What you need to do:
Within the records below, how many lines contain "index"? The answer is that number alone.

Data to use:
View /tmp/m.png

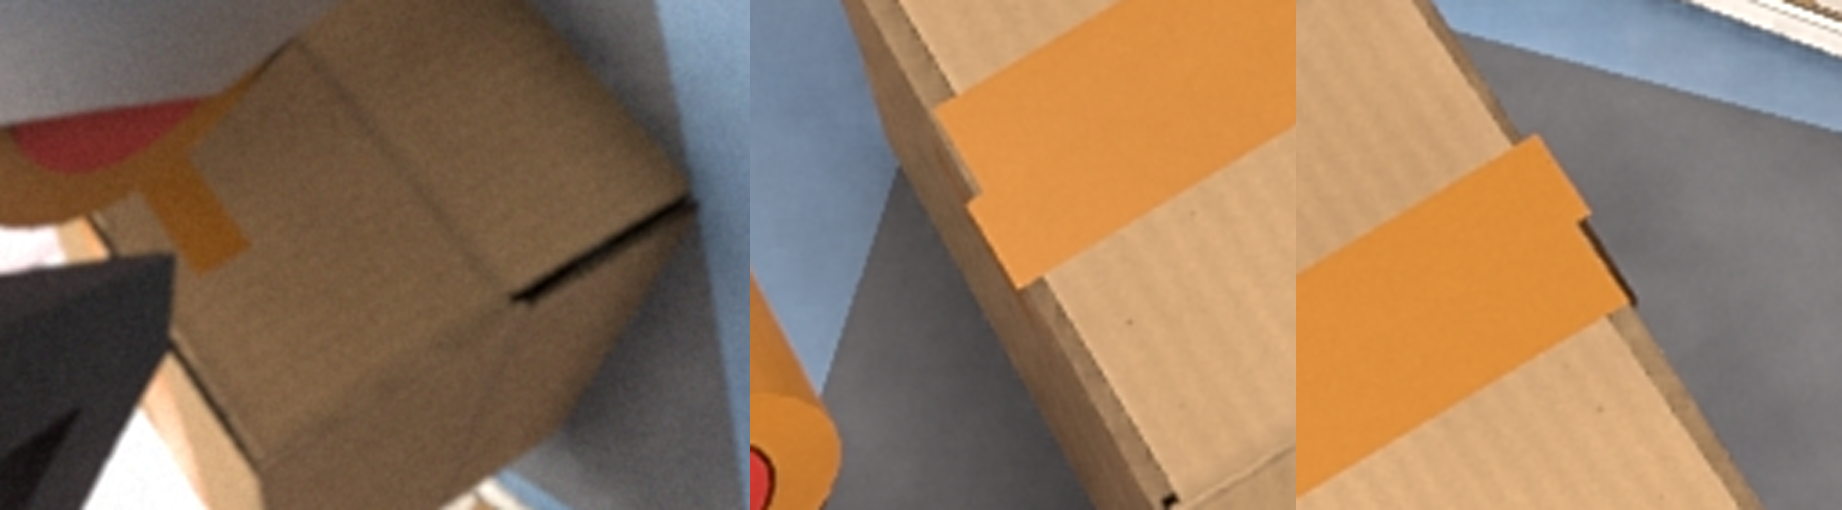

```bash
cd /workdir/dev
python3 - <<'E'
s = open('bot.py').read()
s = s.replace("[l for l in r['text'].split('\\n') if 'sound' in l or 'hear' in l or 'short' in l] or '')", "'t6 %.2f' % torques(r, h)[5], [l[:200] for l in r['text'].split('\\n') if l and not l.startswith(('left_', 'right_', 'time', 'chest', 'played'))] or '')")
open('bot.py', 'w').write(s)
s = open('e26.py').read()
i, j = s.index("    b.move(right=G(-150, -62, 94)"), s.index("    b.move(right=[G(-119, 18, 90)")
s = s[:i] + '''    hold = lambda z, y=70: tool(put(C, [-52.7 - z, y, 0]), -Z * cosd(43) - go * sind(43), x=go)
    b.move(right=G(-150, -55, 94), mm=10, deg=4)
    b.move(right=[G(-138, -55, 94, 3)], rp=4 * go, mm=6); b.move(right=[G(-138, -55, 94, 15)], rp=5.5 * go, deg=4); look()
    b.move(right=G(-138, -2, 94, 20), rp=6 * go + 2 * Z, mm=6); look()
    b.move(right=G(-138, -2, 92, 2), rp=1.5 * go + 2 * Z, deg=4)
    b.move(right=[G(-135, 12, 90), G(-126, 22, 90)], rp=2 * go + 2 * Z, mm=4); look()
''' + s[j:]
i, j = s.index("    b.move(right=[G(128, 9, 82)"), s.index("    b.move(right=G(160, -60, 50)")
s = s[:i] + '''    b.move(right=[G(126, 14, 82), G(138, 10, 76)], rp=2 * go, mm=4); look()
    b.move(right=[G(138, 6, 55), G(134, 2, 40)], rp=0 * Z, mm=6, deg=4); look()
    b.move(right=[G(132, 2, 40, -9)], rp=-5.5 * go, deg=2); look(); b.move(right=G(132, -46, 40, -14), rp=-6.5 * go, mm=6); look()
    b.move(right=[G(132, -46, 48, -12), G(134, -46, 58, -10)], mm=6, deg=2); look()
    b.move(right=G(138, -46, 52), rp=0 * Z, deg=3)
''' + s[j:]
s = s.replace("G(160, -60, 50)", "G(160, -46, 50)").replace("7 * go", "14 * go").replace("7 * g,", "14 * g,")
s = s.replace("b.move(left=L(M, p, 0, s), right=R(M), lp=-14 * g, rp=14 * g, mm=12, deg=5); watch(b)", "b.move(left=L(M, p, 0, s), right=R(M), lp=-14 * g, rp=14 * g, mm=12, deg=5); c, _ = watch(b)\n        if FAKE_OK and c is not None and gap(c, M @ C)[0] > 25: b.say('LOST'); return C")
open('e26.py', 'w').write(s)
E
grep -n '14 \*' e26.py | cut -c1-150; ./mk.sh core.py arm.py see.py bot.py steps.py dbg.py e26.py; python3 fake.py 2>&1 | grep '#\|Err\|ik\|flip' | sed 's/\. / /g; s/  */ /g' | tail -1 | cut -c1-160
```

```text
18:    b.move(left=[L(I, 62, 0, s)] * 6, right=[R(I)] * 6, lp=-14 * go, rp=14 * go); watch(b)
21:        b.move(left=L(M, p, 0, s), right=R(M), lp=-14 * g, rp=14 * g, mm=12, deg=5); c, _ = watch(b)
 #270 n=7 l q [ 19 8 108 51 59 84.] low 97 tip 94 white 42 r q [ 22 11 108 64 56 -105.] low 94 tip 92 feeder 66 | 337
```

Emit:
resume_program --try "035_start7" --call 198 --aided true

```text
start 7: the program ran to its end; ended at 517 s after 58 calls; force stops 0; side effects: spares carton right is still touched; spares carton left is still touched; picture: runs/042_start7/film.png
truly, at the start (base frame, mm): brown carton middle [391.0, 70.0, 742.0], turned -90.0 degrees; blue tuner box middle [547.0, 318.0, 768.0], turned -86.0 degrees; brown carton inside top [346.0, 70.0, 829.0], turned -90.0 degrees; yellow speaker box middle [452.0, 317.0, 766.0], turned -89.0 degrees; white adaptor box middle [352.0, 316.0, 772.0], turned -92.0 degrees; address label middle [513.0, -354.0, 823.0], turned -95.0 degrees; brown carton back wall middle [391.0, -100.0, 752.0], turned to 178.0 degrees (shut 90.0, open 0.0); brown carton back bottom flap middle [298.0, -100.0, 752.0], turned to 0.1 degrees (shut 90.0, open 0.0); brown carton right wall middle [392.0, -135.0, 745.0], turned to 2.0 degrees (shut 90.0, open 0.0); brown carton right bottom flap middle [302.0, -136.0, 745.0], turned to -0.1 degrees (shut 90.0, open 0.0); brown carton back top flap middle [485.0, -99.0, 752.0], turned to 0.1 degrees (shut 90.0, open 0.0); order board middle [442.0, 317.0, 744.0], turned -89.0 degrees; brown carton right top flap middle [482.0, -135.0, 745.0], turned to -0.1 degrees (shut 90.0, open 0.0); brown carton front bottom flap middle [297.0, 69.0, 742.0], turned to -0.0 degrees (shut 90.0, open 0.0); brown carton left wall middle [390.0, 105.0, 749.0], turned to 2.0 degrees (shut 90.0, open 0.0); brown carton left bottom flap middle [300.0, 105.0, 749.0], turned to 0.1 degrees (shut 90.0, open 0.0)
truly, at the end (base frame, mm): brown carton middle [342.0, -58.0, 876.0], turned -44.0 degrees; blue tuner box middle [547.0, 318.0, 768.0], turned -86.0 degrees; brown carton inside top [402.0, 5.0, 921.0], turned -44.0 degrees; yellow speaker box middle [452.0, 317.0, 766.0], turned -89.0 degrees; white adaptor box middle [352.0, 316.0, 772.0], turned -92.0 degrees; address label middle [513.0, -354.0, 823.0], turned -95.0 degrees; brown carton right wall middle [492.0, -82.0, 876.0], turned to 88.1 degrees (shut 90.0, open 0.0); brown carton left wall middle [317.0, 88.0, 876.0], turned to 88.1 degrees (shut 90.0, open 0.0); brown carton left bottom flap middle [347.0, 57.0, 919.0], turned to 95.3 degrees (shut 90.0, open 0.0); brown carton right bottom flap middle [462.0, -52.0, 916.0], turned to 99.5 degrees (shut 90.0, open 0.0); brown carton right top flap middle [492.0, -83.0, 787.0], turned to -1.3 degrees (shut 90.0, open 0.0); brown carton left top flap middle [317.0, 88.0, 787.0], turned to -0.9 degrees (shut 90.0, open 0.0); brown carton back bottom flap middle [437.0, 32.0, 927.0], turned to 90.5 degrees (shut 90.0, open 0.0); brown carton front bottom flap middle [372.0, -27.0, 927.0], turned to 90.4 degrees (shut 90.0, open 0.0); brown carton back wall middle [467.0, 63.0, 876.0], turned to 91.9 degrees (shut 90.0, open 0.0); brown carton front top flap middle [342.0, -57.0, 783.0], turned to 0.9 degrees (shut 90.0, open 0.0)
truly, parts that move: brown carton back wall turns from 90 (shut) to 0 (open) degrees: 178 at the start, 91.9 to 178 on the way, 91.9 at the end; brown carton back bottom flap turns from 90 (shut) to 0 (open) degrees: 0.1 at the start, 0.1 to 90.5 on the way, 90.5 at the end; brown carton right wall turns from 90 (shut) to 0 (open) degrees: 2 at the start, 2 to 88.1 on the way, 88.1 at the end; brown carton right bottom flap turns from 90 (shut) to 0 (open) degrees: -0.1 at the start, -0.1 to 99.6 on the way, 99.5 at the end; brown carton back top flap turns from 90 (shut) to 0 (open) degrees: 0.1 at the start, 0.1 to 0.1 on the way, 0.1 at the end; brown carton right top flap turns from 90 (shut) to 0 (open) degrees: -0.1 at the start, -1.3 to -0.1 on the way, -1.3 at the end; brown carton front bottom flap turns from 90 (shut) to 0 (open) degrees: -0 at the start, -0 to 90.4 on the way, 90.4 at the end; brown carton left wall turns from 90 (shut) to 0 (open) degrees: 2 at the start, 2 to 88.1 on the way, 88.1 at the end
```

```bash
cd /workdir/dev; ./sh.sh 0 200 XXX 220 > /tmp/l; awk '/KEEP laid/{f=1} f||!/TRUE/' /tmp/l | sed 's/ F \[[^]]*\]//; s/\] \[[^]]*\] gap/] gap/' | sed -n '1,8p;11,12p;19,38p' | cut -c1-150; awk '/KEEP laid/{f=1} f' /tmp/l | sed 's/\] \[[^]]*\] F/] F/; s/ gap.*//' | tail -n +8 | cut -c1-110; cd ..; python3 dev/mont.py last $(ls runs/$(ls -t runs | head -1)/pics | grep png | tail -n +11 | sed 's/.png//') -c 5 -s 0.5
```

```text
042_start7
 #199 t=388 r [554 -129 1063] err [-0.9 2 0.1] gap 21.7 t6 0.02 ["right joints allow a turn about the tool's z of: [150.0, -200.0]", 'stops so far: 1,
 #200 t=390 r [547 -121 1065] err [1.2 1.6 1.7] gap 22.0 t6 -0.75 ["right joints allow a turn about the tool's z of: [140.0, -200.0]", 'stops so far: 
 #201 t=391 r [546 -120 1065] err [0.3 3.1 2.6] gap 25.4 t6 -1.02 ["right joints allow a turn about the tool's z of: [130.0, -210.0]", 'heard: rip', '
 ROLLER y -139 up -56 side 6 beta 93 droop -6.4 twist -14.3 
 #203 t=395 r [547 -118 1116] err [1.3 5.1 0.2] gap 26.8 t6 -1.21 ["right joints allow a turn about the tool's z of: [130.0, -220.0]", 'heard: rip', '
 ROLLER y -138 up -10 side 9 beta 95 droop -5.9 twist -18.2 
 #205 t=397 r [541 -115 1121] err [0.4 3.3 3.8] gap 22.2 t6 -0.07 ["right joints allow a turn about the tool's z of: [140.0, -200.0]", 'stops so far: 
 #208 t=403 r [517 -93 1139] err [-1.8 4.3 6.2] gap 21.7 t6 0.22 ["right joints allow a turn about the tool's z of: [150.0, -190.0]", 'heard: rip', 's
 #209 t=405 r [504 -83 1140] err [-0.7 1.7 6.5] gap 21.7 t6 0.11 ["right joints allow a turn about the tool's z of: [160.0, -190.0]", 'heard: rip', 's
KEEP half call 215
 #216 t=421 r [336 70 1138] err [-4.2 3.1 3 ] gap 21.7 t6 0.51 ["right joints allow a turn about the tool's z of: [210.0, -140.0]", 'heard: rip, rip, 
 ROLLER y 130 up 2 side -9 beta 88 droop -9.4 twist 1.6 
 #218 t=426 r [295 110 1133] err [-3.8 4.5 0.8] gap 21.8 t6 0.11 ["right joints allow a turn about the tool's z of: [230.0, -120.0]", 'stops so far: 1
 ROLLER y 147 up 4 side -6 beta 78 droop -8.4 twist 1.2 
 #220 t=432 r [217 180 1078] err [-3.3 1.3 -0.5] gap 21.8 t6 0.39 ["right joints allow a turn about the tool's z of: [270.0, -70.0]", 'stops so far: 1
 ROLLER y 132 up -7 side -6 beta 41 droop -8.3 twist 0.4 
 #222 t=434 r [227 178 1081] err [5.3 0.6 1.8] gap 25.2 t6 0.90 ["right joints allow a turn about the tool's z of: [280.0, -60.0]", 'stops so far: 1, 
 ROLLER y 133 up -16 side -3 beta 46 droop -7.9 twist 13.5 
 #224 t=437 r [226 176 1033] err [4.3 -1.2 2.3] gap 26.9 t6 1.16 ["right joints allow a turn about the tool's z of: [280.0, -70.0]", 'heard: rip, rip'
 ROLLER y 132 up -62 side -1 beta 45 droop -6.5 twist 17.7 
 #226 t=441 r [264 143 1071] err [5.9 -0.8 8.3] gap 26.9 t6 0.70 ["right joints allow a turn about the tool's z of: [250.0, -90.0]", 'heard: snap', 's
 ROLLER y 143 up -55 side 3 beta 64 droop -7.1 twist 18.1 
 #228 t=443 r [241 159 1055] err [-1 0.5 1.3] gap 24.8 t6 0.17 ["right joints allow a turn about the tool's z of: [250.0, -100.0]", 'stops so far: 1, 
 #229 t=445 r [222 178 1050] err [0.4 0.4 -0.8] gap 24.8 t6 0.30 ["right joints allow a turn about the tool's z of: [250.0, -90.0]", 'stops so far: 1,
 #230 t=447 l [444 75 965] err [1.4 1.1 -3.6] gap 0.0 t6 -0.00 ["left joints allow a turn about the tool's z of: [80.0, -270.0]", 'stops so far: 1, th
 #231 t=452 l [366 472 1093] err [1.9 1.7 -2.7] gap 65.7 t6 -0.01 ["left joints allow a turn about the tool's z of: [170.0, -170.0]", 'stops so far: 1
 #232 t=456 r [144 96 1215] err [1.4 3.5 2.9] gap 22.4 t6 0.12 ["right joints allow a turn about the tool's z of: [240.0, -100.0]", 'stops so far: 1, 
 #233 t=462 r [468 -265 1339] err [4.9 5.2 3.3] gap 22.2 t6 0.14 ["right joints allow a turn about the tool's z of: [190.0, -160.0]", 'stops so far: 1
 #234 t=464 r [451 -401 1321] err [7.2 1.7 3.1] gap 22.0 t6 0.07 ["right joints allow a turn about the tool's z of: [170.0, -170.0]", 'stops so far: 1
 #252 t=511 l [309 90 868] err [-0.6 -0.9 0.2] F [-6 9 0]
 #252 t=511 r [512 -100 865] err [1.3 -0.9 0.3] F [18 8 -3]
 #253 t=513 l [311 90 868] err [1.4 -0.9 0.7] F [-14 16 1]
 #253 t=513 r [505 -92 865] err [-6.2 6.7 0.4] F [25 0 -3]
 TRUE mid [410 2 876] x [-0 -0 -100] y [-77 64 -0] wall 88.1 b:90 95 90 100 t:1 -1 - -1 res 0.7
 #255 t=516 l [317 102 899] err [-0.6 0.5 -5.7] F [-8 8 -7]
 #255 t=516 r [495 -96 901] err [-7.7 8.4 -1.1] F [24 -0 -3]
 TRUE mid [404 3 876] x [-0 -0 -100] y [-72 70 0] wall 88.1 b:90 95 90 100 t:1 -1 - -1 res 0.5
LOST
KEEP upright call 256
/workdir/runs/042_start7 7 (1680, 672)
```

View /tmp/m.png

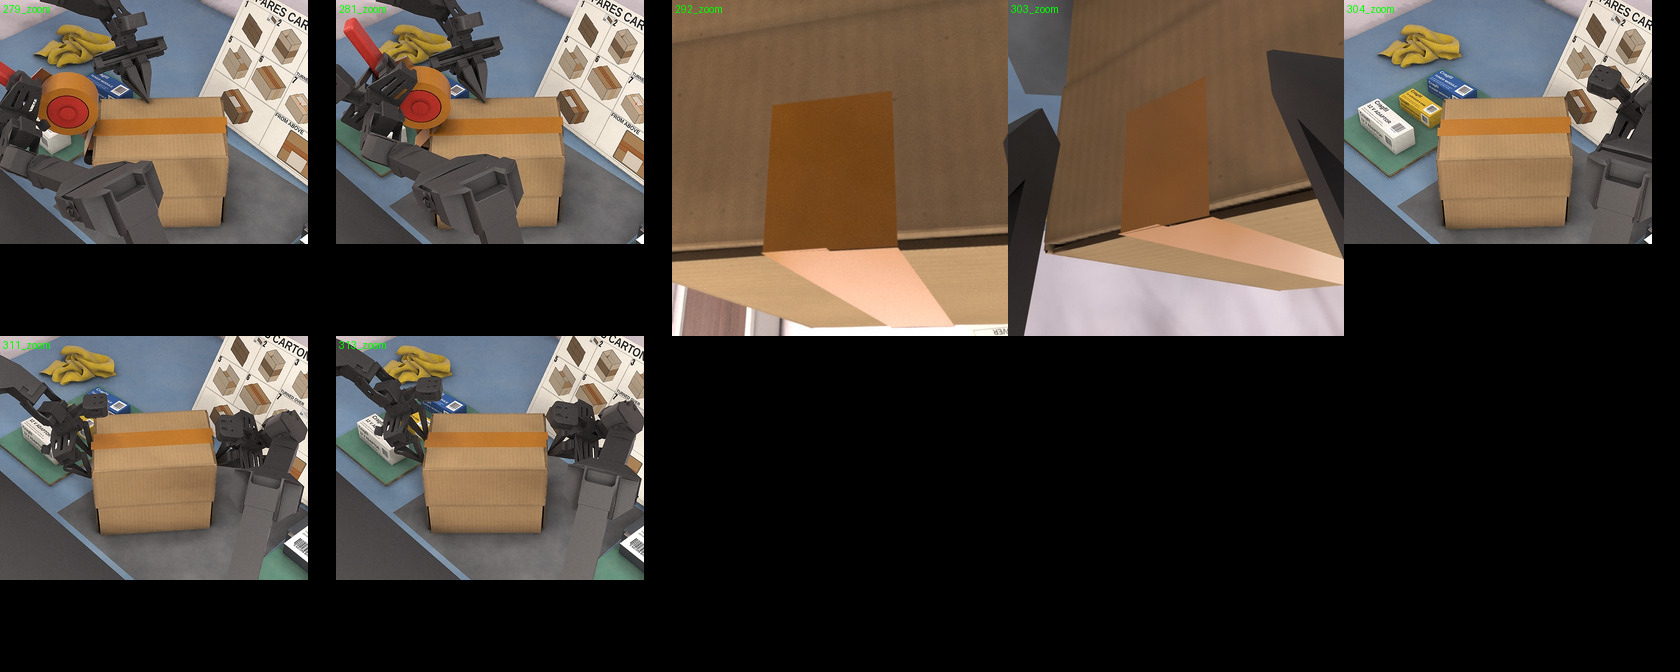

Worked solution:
2